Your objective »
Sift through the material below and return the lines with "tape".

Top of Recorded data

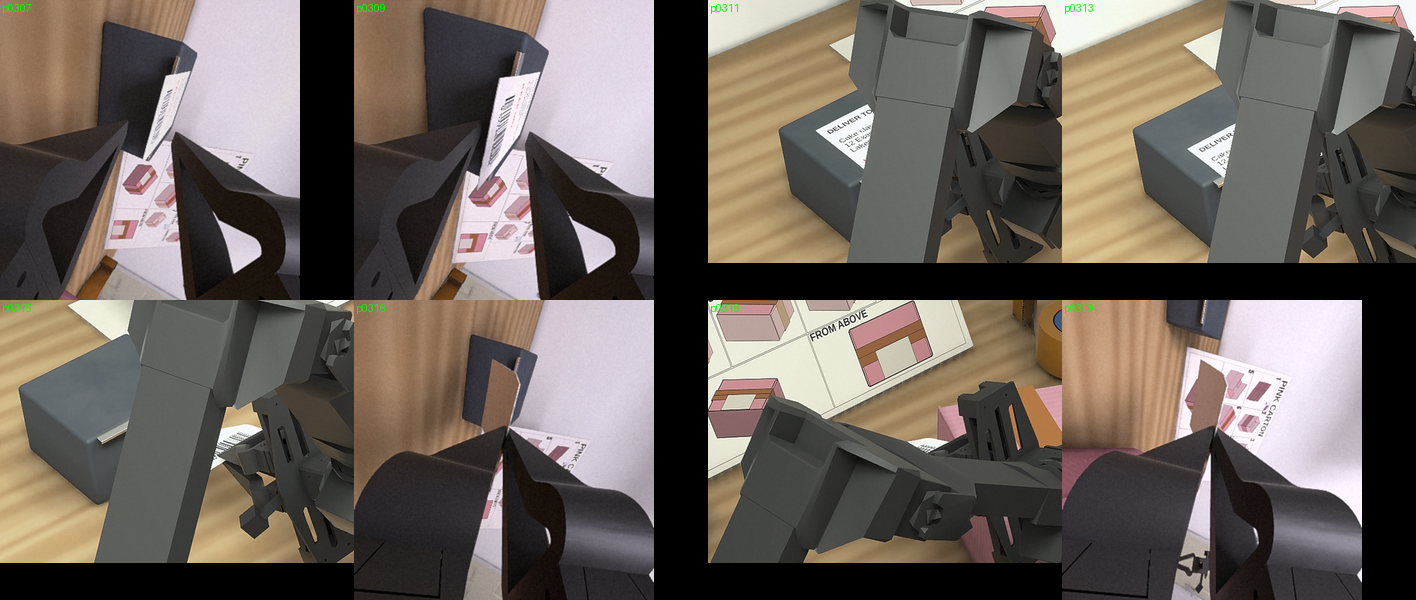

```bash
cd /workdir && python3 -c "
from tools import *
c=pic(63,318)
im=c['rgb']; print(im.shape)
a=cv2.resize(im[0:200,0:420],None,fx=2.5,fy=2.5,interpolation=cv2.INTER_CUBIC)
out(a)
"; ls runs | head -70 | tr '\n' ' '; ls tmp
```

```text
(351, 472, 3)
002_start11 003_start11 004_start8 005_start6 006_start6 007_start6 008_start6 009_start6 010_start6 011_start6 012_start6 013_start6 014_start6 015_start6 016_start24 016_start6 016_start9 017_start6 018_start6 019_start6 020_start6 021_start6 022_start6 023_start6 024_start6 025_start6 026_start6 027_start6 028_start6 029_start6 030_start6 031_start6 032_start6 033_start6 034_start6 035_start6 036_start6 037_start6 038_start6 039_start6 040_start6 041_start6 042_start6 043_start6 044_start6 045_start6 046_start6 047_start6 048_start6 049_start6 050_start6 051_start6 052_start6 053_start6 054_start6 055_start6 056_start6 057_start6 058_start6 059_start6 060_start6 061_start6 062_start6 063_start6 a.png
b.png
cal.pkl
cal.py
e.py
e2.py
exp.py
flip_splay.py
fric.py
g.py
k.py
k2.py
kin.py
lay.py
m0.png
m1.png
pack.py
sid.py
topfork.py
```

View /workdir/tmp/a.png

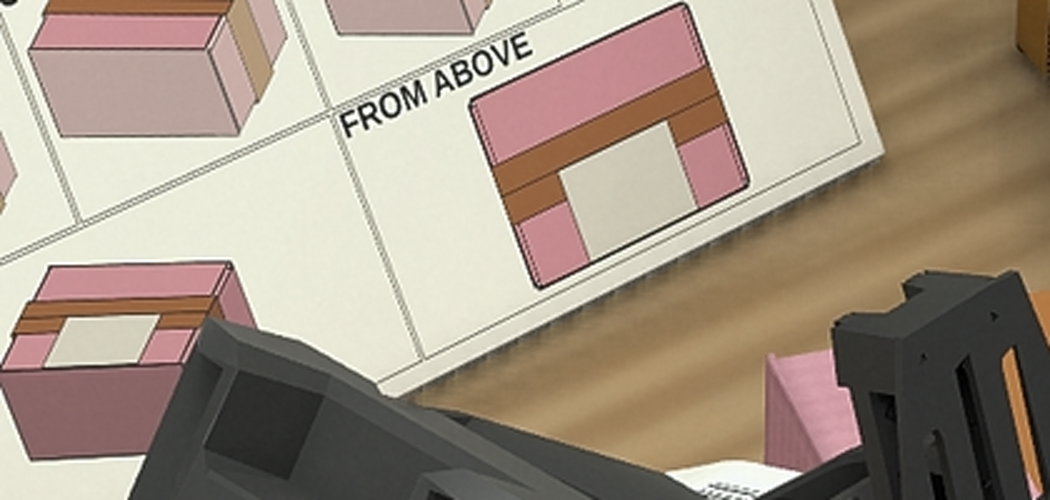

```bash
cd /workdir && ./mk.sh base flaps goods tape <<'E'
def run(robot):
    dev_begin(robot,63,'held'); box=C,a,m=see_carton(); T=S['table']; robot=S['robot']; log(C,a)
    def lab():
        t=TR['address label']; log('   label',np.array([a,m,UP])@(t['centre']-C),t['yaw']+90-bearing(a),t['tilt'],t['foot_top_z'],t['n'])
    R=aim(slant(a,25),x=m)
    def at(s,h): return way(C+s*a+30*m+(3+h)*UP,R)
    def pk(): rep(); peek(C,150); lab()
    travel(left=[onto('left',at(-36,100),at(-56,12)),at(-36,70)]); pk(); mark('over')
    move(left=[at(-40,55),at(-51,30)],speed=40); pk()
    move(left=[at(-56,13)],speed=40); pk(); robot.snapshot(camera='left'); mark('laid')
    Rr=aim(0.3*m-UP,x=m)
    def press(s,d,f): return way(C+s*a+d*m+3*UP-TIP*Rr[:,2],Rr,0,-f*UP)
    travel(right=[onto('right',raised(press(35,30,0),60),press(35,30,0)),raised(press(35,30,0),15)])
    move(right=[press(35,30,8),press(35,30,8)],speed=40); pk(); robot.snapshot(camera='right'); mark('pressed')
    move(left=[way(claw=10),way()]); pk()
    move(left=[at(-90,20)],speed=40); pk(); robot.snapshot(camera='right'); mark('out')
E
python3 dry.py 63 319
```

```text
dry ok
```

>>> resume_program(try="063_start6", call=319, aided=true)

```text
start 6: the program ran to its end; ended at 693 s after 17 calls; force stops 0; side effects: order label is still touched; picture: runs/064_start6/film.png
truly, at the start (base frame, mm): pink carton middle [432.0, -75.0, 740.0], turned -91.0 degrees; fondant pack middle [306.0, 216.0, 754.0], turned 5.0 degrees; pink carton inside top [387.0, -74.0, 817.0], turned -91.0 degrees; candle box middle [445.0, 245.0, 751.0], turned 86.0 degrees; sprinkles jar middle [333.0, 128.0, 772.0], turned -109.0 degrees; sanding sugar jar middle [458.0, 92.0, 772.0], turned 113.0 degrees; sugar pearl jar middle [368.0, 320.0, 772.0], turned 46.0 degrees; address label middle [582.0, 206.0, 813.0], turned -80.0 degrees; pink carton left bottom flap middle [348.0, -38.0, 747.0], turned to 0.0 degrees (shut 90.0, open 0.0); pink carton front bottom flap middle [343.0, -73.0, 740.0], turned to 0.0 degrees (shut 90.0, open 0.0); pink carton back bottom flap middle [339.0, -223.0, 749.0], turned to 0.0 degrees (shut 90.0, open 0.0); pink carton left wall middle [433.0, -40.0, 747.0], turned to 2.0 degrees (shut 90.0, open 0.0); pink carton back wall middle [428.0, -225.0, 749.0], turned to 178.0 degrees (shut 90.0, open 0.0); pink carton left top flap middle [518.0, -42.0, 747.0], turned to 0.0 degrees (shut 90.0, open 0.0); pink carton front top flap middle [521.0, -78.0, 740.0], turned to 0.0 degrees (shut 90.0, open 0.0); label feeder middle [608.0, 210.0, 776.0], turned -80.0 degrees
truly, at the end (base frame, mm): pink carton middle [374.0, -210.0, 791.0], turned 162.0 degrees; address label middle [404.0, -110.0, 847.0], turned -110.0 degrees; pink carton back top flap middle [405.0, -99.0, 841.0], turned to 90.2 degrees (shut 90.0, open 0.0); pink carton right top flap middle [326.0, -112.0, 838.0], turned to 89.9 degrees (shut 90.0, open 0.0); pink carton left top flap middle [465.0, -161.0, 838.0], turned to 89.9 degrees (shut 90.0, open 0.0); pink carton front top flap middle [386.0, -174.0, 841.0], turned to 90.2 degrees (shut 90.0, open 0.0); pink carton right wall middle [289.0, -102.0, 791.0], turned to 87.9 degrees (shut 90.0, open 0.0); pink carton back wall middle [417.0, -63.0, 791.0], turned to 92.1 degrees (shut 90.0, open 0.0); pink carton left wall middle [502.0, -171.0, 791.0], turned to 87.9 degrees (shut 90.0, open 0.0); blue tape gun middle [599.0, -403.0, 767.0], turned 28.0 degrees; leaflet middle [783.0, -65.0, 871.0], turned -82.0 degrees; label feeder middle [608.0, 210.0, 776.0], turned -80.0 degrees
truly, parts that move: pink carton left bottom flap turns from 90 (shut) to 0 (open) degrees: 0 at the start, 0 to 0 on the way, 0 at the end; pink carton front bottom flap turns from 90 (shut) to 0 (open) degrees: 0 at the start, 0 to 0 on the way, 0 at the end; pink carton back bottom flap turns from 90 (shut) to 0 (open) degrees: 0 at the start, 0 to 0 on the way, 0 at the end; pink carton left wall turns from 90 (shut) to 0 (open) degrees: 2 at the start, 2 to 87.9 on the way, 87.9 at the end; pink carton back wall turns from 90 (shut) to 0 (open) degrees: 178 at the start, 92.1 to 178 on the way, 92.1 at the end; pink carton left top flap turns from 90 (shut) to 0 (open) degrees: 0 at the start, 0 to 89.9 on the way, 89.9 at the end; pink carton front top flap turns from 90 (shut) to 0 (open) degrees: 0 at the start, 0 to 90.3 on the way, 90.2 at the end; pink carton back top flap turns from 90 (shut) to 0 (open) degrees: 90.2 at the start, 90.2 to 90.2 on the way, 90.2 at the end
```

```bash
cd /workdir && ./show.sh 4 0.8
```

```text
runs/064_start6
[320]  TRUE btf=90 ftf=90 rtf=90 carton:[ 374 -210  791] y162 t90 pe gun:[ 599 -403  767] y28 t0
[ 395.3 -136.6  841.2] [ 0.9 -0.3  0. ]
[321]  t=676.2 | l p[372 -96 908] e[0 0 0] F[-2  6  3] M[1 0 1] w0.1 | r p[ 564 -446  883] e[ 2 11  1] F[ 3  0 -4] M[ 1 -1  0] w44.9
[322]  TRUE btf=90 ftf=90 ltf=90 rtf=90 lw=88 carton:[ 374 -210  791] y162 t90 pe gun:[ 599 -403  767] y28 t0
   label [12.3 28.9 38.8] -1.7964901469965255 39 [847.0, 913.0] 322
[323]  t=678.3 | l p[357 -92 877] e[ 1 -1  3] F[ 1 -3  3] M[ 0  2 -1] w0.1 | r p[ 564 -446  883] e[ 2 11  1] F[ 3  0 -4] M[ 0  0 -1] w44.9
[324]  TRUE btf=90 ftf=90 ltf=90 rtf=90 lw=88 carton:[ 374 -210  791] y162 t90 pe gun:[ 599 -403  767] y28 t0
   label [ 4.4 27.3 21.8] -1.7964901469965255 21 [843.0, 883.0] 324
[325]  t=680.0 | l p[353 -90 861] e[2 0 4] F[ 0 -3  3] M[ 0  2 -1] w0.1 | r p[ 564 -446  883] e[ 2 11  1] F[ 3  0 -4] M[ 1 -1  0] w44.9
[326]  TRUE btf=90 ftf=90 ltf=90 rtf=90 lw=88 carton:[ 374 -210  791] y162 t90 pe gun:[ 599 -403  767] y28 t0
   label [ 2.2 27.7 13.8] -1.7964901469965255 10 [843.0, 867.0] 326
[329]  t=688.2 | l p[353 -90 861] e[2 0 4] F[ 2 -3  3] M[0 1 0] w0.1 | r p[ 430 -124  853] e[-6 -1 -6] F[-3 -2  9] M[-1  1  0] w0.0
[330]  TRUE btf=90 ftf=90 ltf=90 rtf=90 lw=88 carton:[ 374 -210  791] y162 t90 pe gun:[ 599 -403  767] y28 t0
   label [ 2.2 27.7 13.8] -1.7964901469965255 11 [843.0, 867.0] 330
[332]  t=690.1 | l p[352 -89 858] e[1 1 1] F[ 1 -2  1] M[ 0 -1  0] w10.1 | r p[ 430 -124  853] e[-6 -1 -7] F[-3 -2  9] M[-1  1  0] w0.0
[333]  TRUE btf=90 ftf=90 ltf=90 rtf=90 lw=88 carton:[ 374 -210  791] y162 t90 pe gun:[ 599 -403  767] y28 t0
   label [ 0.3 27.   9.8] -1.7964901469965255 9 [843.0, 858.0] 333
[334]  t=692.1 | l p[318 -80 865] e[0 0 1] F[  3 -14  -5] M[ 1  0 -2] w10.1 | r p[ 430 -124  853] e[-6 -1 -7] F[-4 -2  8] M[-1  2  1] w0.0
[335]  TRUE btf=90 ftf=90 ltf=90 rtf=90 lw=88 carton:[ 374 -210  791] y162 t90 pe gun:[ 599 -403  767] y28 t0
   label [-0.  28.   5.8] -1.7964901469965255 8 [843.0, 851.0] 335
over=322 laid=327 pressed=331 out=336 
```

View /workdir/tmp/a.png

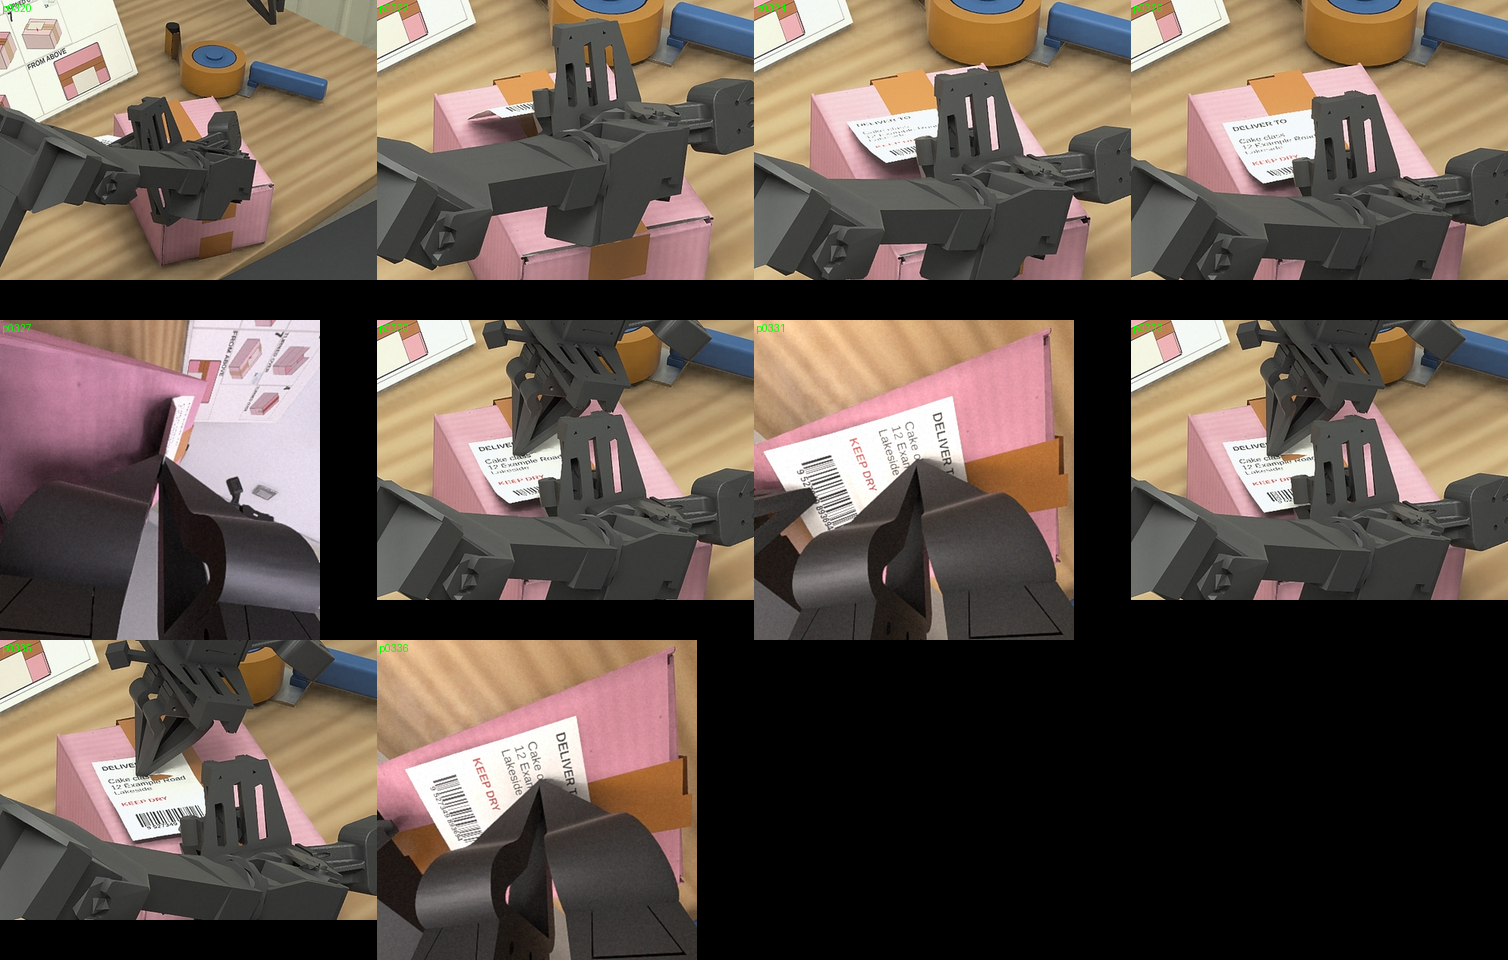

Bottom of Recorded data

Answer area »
cd /workdir && ./mk.sh base flaps goods tape <<'E'
truly, at the end (base frame, mm): pink carton middle [374.0, -210.0, 791.0], turned 162.0 degrees; address label middle [404.0, -110.0, 847.0], turned -110.0 degrees; pink carton back top flap middle [405.0, -99.0, 841.0], turned to 90.2 degrees (shut 90.0, open 0.0); pink carton right top flap middle [326.0, -112.0, 838.0], turned to 89.9 degrees (shut 90.0, open 0.0); pink carton left top flap middle [465.0, -161.0, 838.0], turned to 89.9 degrees (shut 90.0, open 0.0); pink carton front top flap middle [386.0, -174.0, 841.0], turned to 90.2 degrees (shut 90.0, open 0.0); pink carton right wall middle [289.0, -102.0, 791.0], turned to 87.9 degrees (shut 90.0, open 0.0); pink carton back wall middle [417.0, -63.0, 791.0], turned to 92.1 degrees (shut 90.0, open 0.0); pink carton left wall middle [502.0, -171.0, 791.0], turned to 87.9 degrees (shut 90.0, open 0.0); blue tape gun middle [599.0, -403.0, 767.0], turned 28.0 degrees; leaflet middle [783.0, -65.0, 871.0], turned -82.0 degrees; label feeder middle [608.0, 210.0, 776.0], turned -80.0 degrees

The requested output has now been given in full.